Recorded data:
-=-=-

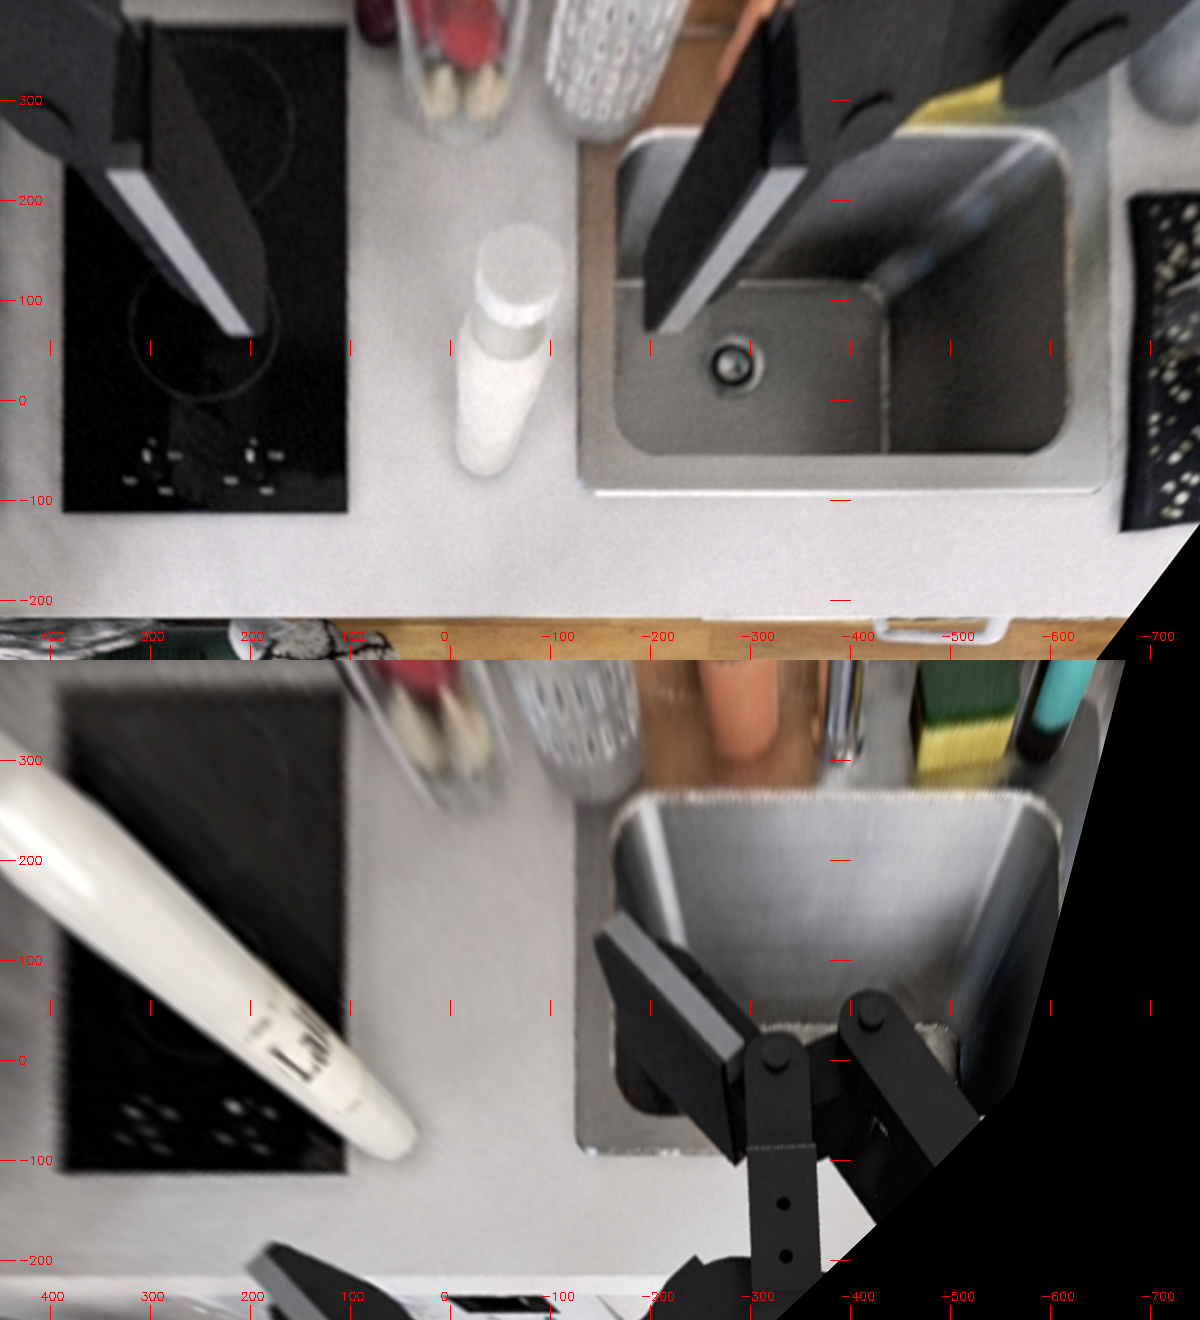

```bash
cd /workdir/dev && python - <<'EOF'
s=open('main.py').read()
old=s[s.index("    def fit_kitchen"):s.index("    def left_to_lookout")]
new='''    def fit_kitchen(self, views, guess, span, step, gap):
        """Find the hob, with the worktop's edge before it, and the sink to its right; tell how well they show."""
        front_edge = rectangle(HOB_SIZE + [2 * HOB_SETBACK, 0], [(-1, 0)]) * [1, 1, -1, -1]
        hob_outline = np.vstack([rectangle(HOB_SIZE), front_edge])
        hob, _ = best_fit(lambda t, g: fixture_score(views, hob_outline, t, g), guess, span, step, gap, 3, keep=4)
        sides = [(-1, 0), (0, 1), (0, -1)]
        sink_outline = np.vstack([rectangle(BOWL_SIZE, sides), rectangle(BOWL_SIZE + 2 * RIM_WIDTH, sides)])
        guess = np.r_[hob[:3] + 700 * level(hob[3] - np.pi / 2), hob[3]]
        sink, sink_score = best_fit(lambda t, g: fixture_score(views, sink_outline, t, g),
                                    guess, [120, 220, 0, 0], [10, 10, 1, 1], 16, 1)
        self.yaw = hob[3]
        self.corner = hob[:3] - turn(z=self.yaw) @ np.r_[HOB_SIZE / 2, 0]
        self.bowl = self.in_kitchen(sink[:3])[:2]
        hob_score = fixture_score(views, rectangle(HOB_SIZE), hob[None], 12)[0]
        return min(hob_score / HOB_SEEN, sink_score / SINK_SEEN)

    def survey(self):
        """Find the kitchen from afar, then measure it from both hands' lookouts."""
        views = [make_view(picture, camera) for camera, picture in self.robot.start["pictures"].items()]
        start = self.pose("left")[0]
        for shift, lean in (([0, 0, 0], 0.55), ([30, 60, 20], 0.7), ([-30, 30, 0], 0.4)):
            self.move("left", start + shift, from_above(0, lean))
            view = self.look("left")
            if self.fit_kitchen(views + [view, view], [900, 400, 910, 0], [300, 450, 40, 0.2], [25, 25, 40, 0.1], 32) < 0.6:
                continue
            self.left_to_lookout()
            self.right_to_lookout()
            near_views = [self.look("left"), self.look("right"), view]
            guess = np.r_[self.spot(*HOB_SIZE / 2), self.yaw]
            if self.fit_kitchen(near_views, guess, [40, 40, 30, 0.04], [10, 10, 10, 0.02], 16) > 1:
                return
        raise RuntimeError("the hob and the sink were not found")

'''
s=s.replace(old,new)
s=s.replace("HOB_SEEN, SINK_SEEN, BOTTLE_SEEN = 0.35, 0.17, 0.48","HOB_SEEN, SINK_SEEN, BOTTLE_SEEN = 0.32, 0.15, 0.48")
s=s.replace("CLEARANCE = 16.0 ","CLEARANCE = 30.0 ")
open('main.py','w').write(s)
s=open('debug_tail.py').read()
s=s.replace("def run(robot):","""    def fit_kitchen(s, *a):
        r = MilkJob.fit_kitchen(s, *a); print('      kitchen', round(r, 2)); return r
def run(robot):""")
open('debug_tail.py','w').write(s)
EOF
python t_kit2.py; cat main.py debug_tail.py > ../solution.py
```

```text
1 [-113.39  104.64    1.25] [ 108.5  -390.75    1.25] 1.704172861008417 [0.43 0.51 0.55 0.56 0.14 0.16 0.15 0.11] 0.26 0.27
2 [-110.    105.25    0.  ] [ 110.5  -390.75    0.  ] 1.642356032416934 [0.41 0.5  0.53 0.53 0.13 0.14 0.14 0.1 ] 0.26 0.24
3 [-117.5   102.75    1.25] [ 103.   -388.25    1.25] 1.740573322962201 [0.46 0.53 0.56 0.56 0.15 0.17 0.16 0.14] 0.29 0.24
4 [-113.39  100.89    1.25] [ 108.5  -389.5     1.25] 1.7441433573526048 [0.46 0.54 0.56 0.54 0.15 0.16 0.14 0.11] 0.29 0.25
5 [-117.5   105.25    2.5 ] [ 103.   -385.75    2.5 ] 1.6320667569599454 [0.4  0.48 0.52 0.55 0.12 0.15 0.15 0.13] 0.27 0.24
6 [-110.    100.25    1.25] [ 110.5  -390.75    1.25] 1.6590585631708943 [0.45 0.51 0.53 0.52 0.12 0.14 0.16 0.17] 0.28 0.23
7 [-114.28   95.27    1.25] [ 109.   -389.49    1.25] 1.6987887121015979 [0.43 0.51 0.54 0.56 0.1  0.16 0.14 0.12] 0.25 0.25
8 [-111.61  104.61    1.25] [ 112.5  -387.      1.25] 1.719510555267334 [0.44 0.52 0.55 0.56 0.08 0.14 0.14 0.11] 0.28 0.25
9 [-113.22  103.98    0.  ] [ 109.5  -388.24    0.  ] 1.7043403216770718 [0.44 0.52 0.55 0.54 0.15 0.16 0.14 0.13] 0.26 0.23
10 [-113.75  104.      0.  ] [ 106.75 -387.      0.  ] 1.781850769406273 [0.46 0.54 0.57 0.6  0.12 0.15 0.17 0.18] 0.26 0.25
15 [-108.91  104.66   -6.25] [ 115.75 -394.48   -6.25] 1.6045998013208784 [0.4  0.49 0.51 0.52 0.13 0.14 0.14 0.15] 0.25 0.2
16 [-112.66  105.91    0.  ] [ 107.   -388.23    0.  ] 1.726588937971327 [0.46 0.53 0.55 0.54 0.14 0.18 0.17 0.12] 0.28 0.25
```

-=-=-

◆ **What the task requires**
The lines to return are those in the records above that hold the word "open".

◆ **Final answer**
s=open('main.py').read()
open('main.py','w').write(s)
s=open('debug_tail.py').read()
open('debug_tail.py','w').write(s)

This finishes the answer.